War for the Planet of the Apes

War for the Planet of the Apes is misnamed third movie in the Planet of the Apes reboot series. It’s an uneven movie that starts great and then takes a turn and winds up a pretty good flick in the end. Kind of a disappointment only in that the previous two movies were stronger but also because the first half of this one was so good.
 
It has been fifteen years since the plague that wiped out humanity and the colony of apes led by Caesar are now in an… err… guerrilla war with the human military forces called in at the end of the second flick. Caesar has to deal with human military patrols and his desire to stop the war that his own friend and fellow ape Kubo started. Unfortunately, the Colonel (played by Woody Harrelson) has no particular interest in making peace since apes are so much stronger than humans and they are pretty smart too. It’s a war for dominance of the world and very existence of humanity.
 
The first hour of this movie is so strong.

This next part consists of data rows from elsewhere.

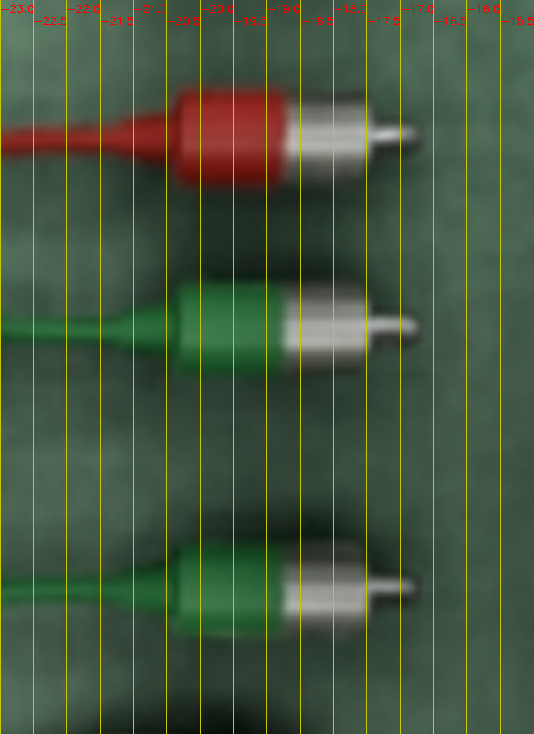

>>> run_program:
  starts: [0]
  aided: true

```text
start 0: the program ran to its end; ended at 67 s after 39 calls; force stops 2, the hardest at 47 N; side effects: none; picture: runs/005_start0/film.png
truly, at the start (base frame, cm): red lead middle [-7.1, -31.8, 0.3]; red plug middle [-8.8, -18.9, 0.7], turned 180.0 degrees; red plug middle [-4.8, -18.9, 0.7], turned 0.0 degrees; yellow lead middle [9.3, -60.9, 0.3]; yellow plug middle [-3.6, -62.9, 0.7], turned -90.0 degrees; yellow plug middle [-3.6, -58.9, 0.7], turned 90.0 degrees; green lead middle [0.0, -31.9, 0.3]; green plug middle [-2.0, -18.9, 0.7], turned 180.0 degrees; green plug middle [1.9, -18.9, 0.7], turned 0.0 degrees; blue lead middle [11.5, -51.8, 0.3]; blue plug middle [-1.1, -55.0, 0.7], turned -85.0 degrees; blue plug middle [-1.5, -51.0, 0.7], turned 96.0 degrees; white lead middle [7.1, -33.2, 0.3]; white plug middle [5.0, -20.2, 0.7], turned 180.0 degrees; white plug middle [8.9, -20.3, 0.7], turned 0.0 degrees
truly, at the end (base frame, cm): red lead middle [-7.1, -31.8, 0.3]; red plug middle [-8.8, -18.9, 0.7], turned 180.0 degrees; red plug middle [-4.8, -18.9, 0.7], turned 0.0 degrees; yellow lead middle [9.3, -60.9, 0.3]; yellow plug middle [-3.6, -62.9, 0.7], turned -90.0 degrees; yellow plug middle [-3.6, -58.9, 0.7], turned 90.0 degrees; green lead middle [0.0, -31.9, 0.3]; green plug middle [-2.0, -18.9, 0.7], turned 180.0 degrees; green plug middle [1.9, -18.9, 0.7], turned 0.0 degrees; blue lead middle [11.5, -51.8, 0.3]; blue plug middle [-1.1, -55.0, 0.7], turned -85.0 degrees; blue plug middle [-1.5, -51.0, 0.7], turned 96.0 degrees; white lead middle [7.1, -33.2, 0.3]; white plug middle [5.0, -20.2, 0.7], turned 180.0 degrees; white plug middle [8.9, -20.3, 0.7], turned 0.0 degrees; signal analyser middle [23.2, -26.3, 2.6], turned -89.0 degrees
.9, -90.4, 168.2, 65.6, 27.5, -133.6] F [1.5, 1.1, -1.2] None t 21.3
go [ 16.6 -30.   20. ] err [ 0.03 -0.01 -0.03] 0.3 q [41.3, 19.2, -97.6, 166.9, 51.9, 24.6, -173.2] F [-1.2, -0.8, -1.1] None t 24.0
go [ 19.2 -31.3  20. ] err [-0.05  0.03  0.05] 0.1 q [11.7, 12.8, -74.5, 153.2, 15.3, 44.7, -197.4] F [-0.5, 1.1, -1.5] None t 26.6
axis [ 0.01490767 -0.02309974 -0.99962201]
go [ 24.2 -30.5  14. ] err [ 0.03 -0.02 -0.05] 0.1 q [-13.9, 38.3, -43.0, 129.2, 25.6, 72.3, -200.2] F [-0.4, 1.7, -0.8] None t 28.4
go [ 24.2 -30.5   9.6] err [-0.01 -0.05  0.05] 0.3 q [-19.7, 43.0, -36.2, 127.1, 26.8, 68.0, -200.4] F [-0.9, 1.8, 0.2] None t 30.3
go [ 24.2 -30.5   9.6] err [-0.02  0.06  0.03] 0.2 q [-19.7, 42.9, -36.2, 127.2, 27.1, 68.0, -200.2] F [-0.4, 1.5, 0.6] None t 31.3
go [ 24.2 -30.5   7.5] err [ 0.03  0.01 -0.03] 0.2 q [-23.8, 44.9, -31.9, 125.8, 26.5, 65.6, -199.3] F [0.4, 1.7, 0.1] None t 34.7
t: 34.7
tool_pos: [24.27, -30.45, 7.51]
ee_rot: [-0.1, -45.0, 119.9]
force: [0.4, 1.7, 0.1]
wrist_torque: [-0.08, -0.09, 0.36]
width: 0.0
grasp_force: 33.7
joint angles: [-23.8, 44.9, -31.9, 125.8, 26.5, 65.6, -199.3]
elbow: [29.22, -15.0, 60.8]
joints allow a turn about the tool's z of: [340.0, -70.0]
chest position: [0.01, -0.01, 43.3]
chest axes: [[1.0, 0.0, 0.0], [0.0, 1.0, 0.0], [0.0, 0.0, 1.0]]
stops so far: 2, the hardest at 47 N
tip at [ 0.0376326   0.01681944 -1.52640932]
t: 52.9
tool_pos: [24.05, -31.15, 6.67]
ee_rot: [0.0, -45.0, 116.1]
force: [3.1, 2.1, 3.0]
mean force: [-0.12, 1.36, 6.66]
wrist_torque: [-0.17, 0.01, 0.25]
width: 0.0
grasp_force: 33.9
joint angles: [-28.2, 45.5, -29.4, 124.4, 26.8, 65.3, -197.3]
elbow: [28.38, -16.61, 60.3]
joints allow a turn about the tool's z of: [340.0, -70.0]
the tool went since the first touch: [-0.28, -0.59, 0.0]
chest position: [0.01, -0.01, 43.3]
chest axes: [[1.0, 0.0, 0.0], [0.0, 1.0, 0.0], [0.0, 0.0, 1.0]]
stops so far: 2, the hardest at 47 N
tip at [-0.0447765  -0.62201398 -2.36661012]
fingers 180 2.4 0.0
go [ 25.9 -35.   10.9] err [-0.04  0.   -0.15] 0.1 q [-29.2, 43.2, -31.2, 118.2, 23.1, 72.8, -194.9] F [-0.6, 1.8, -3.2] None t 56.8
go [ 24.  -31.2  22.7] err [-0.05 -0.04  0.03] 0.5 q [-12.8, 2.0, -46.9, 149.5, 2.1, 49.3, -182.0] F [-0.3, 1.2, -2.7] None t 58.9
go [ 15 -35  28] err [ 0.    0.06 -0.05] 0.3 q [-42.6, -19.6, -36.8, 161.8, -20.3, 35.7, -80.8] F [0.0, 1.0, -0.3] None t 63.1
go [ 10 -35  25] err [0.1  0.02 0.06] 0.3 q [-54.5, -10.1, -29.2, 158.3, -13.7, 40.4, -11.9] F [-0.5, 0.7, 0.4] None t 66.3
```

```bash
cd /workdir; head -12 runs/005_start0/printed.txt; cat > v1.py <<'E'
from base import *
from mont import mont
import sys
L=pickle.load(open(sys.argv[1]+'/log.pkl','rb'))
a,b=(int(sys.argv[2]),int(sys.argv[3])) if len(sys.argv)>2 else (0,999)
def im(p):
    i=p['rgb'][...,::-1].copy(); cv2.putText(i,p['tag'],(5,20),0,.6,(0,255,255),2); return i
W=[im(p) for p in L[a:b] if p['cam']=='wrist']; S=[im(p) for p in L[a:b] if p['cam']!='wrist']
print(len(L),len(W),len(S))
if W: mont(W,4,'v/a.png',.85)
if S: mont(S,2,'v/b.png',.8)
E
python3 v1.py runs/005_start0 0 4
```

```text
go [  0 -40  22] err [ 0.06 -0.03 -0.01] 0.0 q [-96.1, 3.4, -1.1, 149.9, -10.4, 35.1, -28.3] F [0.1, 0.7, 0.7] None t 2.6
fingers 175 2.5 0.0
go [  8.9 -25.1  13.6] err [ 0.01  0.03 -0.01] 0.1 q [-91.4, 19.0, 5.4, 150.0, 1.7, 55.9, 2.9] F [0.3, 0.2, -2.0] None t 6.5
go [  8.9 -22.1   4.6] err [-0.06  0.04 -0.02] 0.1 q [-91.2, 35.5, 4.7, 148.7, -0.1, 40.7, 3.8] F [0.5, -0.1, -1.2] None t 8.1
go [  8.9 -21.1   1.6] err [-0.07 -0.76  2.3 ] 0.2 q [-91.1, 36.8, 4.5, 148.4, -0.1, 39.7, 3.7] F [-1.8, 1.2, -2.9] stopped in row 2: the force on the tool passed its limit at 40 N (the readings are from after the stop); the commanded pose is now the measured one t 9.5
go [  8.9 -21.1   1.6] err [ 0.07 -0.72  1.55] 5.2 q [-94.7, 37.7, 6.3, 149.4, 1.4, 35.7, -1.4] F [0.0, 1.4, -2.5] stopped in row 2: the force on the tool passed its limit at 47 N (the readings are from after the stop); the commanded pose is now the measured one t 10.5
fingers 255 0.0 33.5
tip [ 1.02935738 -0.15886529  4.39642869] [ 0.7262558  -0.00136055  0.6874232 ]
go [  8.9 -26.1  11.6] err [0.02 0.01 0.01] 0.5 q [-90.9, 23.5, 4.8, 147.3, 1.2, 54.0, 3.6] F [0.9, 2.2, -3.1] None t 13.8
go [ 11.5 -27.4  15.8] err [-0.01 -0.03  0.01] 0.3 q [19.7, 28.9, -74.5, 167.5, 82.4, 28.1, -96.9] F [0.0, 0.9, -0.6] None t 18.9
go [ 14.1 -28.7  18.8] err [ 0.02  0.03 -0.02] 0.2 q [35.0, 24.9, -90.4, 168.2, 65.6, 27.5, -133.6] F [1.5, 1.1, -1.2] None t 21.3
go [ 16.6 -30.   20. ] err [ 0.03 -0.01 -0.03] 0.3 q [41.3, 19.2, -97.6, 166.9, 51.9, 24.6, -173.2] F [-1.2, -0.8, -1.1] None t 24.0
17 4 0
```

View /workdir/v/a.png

From great and frightening battle scenes to just really well acted CGI apes, I can say the movie does little wrong except maybe for Caesar’s motivations. They feel a little Hollywood movie and lead the movie to some of its problems.
 
And before I talk about the less good, a shout out to the simply amazing apes. There are barely any human actors in this movie – it’s all CGI apes all the time and they are marvelous. I thought they were good last time, but now their ability to emote is unparalleled. Especially since the camera is often right on their faces, taking up the full screen. Andy Serkis motion capping for Caeser is, of course, as good as he ever is but Steve Zhan playing a new ape (called “Bad Ape”) is incredibly expressive. Someone needs an Oscar… if not the actors, at least for visual FX.
 
The humans are the villains and the movie has nothing particularly interesting to say about humanity. In the previous movies, humans were good, humans were bad… apes were good, apes were bad. There was nuance in the script and acting. In this, people are just bad. And maybe the movie is saying something surface-level about Us vs. Them mentalities and building walls using slave labor… but it’s muddled and shallow to the point that I’m not sure they just weren’t tossing in bad guys and a battle just to end the flick on some big explosions.
 
The great big battle sequence near the end is between three factions: one is the cliched and derivative humans led by Woody Harrelson, one is completely faceless, and one just wants to survive and avoid the fight altogether. And the apes involvement in this is defanged by a deus ex machina that lets them off the hook as far as showing the good guys being too vicious in a Hollywood movie. I thought it was cheap.
 
The movie’s script also includes at least five clever Easter eggs / references to tie it into either the original Heston movie or a remake of that movie. Unlike many movies, these references are subtle and will only be noticed by people who saw the 1968 original. They don’t stick as obvious sequel-baiting – yelling “I’m gonna have a sequel! Look at me!” Apparently they are saying this is the last movie and that’d be unfortunate since I don’t like these movies being direct prequels to the Heston flick (it doesn’t work story-wise).
 
Anyhow, I wrote a lot of negatives for a movie that I overall actually think is pretty good. All these negatives are only tossed at the movie since it starts strong and is a sequel to two very smart sci-fi action movies. This movie deserved better yet is ultimately better than a lot of Summer flicks. I’d recommend it, especially if you’ve seen the previous two films.